Appeals Court Rules in Harvard’s Favor in Admissions Lawsuit

The latest ruling in a yearslong lawsuit alleging that the College’s admissions process discriminates against Asian-Americans 

Photograph of demonstrators in front of the federal courthouse in Boston where the SFFA v. Harvard trial took place, with signs reading "Harvard No More Racial Stereotyping" and "My Race Should Not Hurt Me In Admissions.

In October 2018, supporters of Students for Fair Admissions hold signs in front of the federal courthouse where the admissions trial took place.

Photograph by Alamy Images

The First Circuit Court of Appeals today upheld Harvard’s use of race in admissions, the latest ruling in a yearslong lawsuit alleging that the College’s admissions process discriminates against Asian-Americans. The case, first filed in 2014 by Students for Fair Admissions (SFFA), may ultimately be considered by the U.S. Supreme Court and could reverse or alter decades of precedent on affirmative action in college admissions.  

The ruling upholds the October 2019 decision made by U.S. District Court judge Alison Burroughs. SFFA’s founder and president, affirmative-action opponent Edward Blum, quickly appealed that decision, and the First Circuit heard oral arguments in the appeal on September 16. 

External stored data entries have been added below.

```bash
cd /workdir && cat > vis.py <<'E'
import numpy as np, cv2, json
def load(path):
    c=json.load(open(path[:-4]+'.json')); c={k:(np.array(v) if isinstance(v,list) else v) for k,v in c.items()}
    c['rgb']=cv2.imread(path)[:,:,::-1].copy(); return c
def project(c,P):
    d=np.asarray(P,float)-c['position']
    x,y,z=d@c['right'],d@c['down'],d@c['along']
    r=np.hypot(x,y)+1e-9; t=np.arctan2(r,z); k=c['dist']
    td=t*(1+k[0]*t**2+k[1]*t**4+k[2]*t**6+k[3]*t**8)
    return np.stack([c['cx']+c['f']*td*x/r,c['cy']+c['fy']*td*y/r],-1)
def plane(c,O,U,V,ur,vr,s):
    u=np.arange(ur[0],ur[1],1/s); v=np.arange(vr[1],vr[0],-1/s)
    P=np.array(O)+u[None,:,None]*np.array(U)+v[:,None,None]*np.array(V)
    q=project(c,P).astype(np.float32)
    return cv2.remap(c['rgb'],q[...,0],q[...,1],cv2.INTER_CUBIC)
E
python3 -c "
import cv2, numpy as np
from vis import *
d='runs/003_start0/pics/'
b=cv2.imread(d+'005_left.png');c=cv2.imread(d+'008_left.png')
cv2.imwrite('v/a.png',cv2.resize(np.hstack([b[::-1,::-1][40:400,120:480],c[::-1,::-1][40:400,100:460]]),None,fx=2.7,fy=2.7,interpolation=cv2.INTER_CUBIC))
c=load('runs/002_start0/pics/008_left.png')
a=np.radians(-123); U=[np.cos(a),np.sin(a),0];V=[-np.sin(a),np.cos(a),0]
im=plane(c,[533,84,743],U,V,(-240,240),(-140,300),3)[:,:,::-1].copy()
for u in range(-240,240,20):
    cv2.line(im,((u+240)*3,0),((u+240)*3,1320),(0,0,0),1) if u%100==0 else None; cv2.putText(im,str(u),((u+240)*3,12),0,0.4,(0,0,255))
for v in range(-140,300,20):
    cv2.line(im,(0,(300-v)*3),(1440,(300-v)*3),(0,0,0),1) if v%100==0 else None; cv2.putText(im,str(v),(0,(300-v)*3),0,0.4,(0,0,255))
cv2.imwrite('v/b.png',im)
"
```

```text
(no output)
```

In their 100-plus-page decision, First Circuit judges Jeffrey Howard and Sandra Lynch wrote that Harvard’s use of race in admissions is consistent with Supreme Court precedent, rejecting SFFA’s claims that Harvard “(1) engages in racial balancing of its undergraduate class; (2) it impermissibly uses race as more than a ‘plus’ factor in admissions decisions; (3) it considers race in its process despite the existence of workable race-neutral alternatives; and (4) it intentionally discriminates against Asian American applicants to Harvard College.” The ruling concludes that there was no error in Burroughs’s decision, and that Harvard’s use of race is sufficiently narrow, appropriately tailored to meet Harvard’s goal of assembling a diverse class, and does not evince evidence of implicit bias against Asian Americans.  

Blum vowed in response to appeal the First Circuit’s decision and take the case to the Supreme Court. Only that body can revisit the question of whether or not race can be used as a factor in admissions at all, or revise longstanding precedent that says that race can be used under certain circumstances. For a deeper look at the issues at stake in the case, listen to Harvard Magazine’s recent podcast episode featuring Jeannie Suk Gersen, Watson professor of law. 

“Just over a year ago, U.S. District Judge Allison Burroughs found in Harvard’s favor,” said University president Lawrence Bacow in a statement. Today, her decision—and the values that underlie our undergraduate admissions process—are reaffirmed. The consideration of race, alongside many other factors, helps us achieve our goal of creating a student body that enriches the education of every student. Diversity also represents a pathway for excellence for both Harvard and the nation. We will continue to defend these principles and our admissions process all the way to the Supreme Court, if necessary.”

“Today’s decision once again finds that Harvard’s admissions policies are consistent with Supreme Court precedent, and lawfully and appropriately pursue Harvard’s efforts to create a diverse campus that promotes learning and encourages mutual respect and understanding in our community,” University spokeswoman Rachael Dane said in a statement. “As we have said time and time again, now is not the time to turn back the clock on diversity and opportunity.”

Blum and SFFA took a second case, against the University of North Carolina, to trial this past Monday. By proceeding against Harvard and UNC, Blum has cases under way against a public and a private institution, raising different constitutional and civil-rights issues, which may lead to separate Supreme Court challenges to affirmative action.